Atalié se estaba comportando como la acompañante perfecta. Se mantenía a su lado, lo reconfortaba, no lo presionaba a socializar ni a mezclarse con quiénes no quería. Lo estaba salvando de sus parientes.
—Oh, no es eso. Es que estábamos hablando de un asuntito privado —elaboró rápidamente su novia.
Elisa los hizo tomar las bebidas y empujó a Atalié al rincón donde se encontraba su tía Rosa, y a él lo despachó al círculo que tres de sus cuatro hermanos formaban.

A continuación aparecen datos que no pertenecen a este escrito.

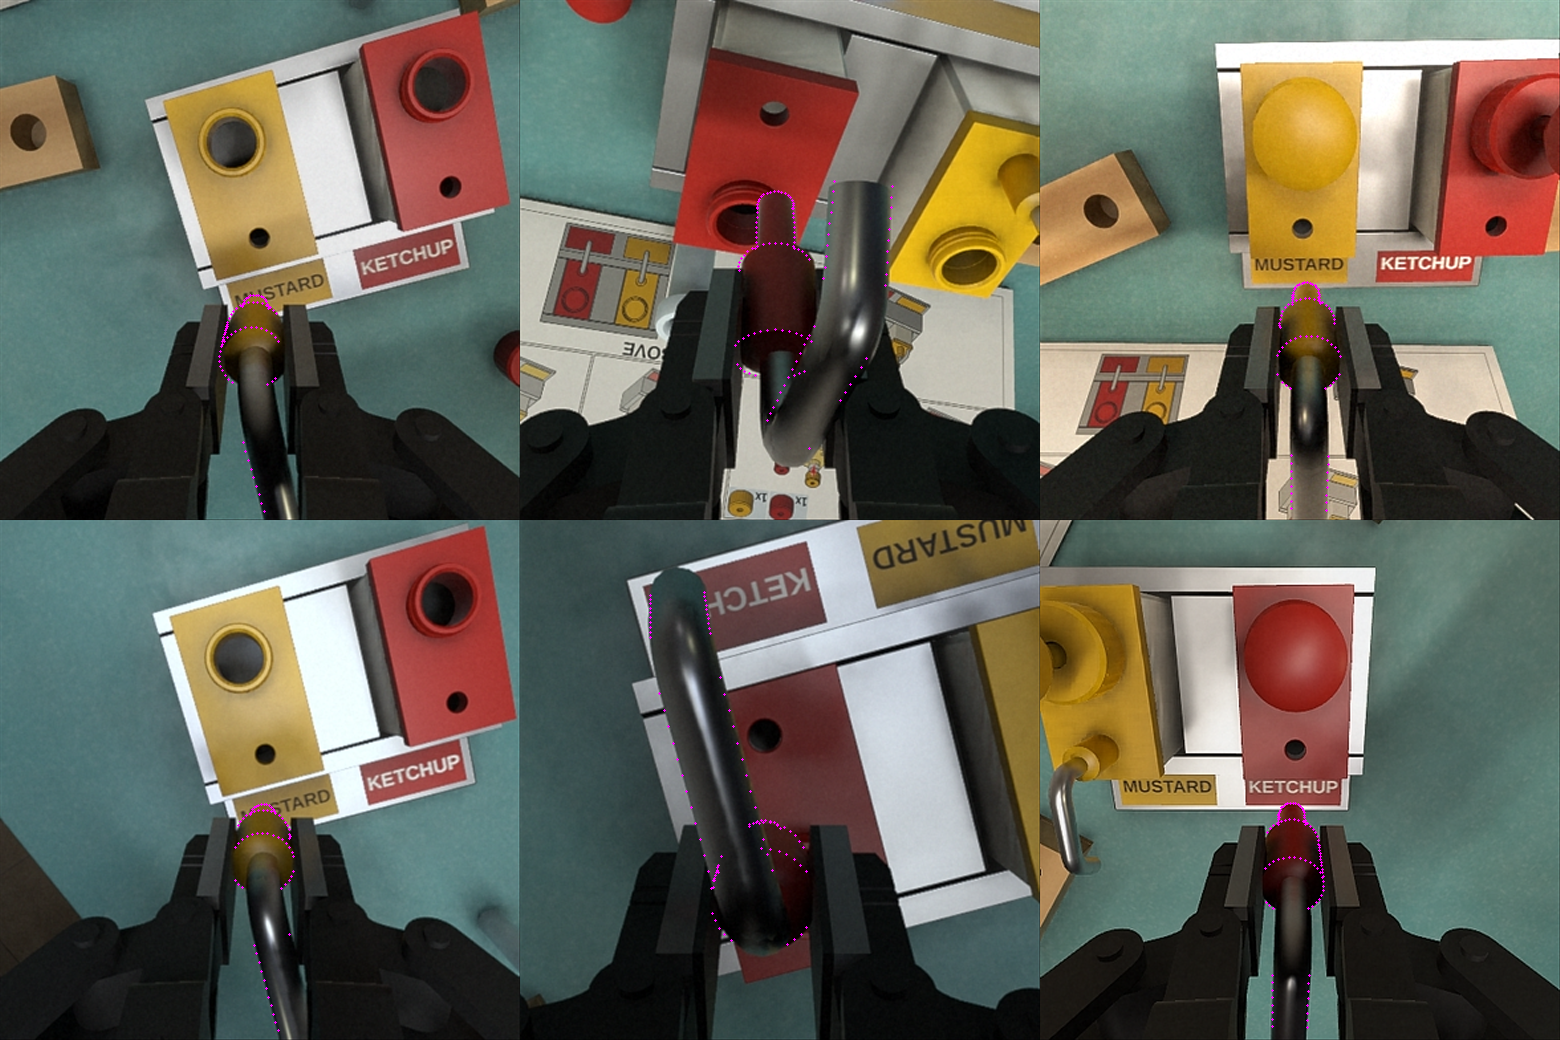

Lisandro, Marcos y Johanna no solían escapar del estereotipo clásico de chismosos consagrados ni molestos por naturaleza. Los tres por igual disfrutaban de hacerlo sentir incómodo y avergonzado cuando se encontraba con otras personas. Por eso mismo evitaba irlos a visitar en sus cumpleaños o invitarlos a tomar algo un viernes por la noche.
—Pero si es el desaparecido de Ioan, o Diago, como prefieren que le digan aquí —Lisandro tomó la palabra con una sonrisa de oreja a oreja y una cerveza en la mano.
—Cierra el pico, que nadie te ha pedido que hables —lo admitía. Sus hermanos lo tenían harto. Eran incluso unas de las cientos de razones que figuraban en su lista de no ir a casa por Navidad.
Como era de esperarse, los tres se dieron rienda suelta. Marcos le dio una fraternal pero fuerte palmada en la espalda, haciéndolo sentir un imbécil.
—Ya, ya, déjenlo en paz. El pobrecito se siente abochornado —no pensaba agradecerle a su hermana lo que debía de hacer.
—¿Te has enterado, bicho? La cuñada está embarazada —
—¿Cuál de las tres? —
Luna y Natalí no podían ser. Las pobres sufrirían de un colapso si le añadían un hijo más a los cuatro que tenía cada una con Lisandro y Marcos.
La única opción era Anja, la novia del imbécil de Martín.
Se lamentó por ella. Su marido estaría más atento a las fiestas que a ella o a la criatura.
—La rusa. La pobre está como un globo de hinchada. Apenas puede caminar y sentarse. Allí está la infeliz, soportando al gritón de Alfredo mientras intenta que no le den náuseas, y débilmente vigilia a nuestro hermano el idiota —Marcos le ponía un toque dramático a la historia.
Los cuatro la miraban charlar con el tío abuelo Alfredo, un hombre tan gordo como feo. La verruga que tenía sobre la nariz le otorgaba un asqueroso toque a su figura descuidada y entregada a la comida.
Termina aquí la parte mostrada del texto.